Since our June 28, 2017 press release and through June 30, 2017, the Company completed acquisitions containing an aggregate of 1,223,436 net rentable square feet for $562.3 million. Certain of these investments are described below.
- 2017 CHI Portfolio – Tranche 1 – The Company’s operating partnership entered into two separate purchase and sale agreements with certain subsidiaries and affiliates of Catholic Health Initiatives (“CHI”) to acquire 13 medical office facilities located in six states, comprising approximately 676,745 net leasable square feet for an aggregate purchase price of approximately $157.1 million, subject to closing prorations and other adjustments (the “2017 CHI Portfolio”). The 2017 CHI Portfolio is 98.8% leased and the weighted average lease term remaining is 9.3 years. On June 29, 2017, the Company closed on the acquisition of eight medical office buildings totaling 492,338 square feet located in Arkansas, Minnesota, North Dakota, Nebraska, Tennessee, and Texas for a purchase price of $124.2 million (“Tranche 1”). The 2017 CHI Portfolio is expected to produce an unlevered yield of approximately 6.8%.
- St.
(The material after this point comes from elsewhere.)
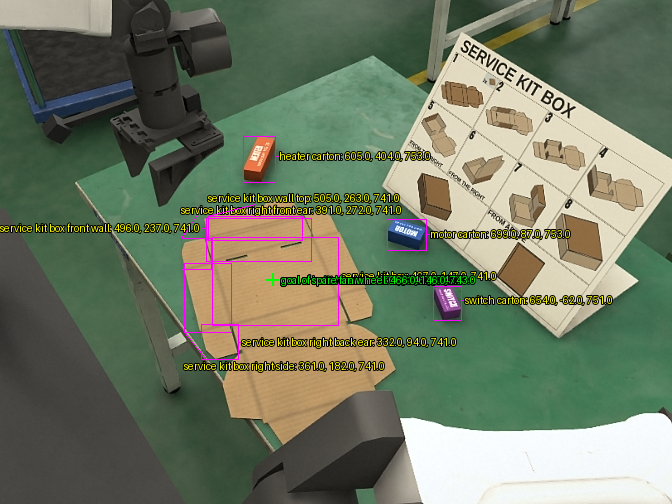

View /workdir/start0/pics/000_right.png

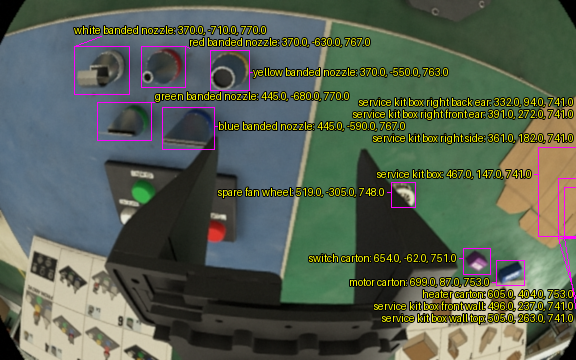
Vincent Carmel Women’s Center – On June 29, 2017, the Company closed the acquisition of an 85,847 square foot medical office facility in Carmel, Indiana, for a purchase price of approximately $33.1 million. This multi-tenant facility is 87% leased with 73% occupied by St. Vincent Health for a remaining term of approximately 6 years.
- St. Vincent Fishers Medical Center – On June 29, 2017, the Company closed the acquisition of a 120,158 square foot medical office facility in Fishers, Indiana, for a purchase price of approximately $60.8 million. This multi-tenant facility is 100% leased with 86% occupied by various 10-year St. Vincent Health leases. These medical office buildings were acquired from St. Vincent upon exercise of its rights of first refusal in connection with the sale of the Duke Realty Healthcare portfolio.
- The first year unlevered yield on the St. Vincent investments described above is expected to be approximately 4.7%.
- Baylor Charles A. Sammons Cancer Center – On June 30, 2017 the Company closed the acquisition of a 458,396 square foot medical office facility in Dallas, Texas, for a purchase price of approximately $290.0 million. This multi-tenant facility is 95% leased with 40% occupied by U.S. Oncology (McKesson) and 55% occupied by Baylor Health Care. This 10-story medical office building was built in 2011 and has 8.6 years remaining on the in-place leases. This property was acquired from BCC Cancer Center Venture, L.P. upon exercise of its rights of first refusal in connection with the sale of the Duke Realty Healthcare portfolio. The first year unlevered yield on this investment is expected to be approximately 4.7%.
- Orthopedic & Sports Institute of the Fox Valley – On June 30, 2017 the Company closed the acquisition of a 66,697 square foot medical office facility in Appleton, Wisconsin, for a purchase price of approximately $27.9 million. This facility is 100% leased by a group of physicians under NOVO Health. The facility includes a 4-operating room surgery center, and imaging center with MRI, physical therapy, and an extended-stay recovery facility. The first year unlevered yield on this investment is expected to be approximately 6.5%.
- On April 7, 2017, we sold four medical office buildings, representing an aggregate 80,292 square feet, in Georgia for approximately $18.2 million and recognized a gain on the sale of approximately $5.3 million.